Quote from: marquis_de_sad on April 27, 2018, 02:34:43 PM
I assumed it was an Argos.

That would make sense because I once bought a desk from Argos and when we opened the box all ghosts came out and our faces melted off. Luckily I had the receipt.

Dr Rock

"RAIDERS OF THE LOST ARK" Story Conference Transcript January 23, 1978 thru January 27, 1978 George Lucas, Steven Spielberg, Larry Kasdan

QuoteCut to Washington.

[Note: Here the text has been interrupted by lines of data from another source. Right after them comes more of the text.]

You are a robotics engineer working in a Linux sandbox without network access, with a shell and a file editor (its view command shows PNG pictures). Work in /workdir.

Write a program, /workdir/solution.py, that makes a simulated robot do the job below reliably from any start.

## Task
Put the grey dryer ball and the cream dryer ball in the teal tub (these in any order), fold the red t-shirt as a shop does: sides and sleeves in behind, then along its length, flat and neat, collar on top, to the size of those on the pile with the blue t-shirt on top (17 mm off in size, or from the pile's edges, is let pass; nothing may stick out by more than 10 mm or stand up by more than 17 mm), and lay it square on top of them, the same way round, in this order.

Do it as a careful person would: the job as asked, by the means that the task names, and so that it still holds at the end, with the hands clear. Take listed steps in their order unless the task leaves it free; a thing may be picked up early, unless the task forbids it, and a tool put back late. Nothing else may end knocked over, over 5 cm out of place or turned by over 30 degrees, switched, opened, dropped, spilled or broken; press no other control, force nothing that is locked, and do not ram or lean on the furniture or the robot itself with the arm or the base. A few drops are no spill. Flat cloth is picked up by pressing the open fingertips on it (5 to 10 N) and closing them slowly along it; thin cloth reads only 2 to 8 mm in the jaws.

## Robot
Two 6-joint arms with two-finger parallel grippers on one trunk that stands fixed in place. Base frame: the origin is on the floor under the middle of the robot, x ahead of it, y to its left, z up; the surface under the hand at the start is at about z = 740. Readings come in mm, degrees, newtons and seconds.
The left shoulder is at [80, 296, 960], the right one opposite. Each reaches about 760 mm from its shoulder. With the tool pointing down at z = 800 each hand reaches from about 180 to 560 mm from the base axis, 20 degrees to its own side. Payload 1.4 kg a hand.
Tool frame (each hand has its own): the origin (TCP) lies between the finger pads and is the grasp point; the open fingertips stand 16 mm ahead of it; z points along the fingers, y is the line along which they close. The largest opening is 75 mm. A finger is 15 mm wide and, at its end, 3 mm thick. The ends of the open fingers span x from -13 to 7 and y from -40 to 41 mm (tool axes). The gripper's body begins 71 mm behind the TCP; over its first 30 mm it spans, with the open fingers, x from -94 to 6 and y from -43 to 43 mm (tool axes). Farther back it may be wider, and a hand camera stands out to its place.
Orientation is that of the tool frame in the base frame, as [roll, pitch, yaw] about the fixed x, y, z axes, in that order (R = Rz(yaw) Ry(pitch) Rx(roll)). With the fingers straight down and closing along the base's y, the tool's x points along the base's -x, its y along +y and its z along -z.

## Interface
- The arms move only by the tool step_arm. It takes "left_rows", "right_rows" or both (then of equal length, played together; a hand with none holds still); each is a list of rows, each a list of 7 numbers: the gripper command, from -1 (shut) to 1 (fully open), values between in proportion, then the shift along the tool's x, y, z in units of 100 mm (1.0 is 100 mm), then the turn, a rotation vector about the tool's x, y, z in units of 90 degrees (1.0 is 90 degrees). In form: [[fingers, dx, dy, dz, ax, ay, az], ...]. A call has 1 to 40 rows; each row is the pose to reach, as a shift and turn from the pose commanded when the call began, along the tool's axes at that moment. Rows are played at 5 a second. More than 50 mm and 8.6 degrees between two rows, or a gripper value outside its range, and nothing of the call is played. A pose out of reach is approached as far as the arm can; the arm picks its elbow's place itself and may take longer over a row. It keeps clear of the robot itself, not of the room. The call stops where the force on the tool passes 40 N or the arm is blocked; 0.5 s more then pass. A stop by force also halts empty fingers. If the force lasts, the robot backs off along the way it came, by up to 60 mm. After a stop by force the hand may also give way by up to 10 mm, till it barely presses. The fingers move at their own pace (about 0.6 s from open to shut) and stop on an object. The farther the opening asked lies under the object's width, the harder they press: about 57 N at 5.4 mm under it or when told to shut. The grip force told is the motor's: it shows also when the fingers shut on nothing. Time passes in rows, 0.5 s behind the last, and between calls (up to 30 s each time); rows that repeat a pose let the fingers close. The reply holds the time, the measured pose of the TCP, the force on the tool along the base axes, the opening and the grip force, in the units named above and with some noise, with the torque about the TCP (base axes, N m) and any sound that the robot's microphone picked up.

Our guy is getting congratulated. The end, sort of, is that he takes the Ark... It's crated up, no one even looks at it. They crate it up put it in an Army warehouse somewhere. That's how it ends, very bureaucratic.

It's sitting down in the government warehouse. The bureaucracy is the big winner in the film.

When people leave the movie they should think that the Army has this thing in one of their thousand giant warehouses, and that's where the lost Ark is.

Wherever the Army keeps that top secret stuff. It could probably stay there for eternity, because it's lost in the bureaucratic shuffle.

AsparagusTrevor


phantom_power

Yeah my impression was that it was lost in this vast array of identical boxes and would probably never be found because of that, by good or evil...but maybe

Mister Six

I also took it to mean that the army has loads of mad, dangerous religious artefacts.

Ferris

Quote from: Mister Six on April 28, 2018, 02:01:21 PM
I also took it to mean that the army has loads of mad, dangerous religious artefacts.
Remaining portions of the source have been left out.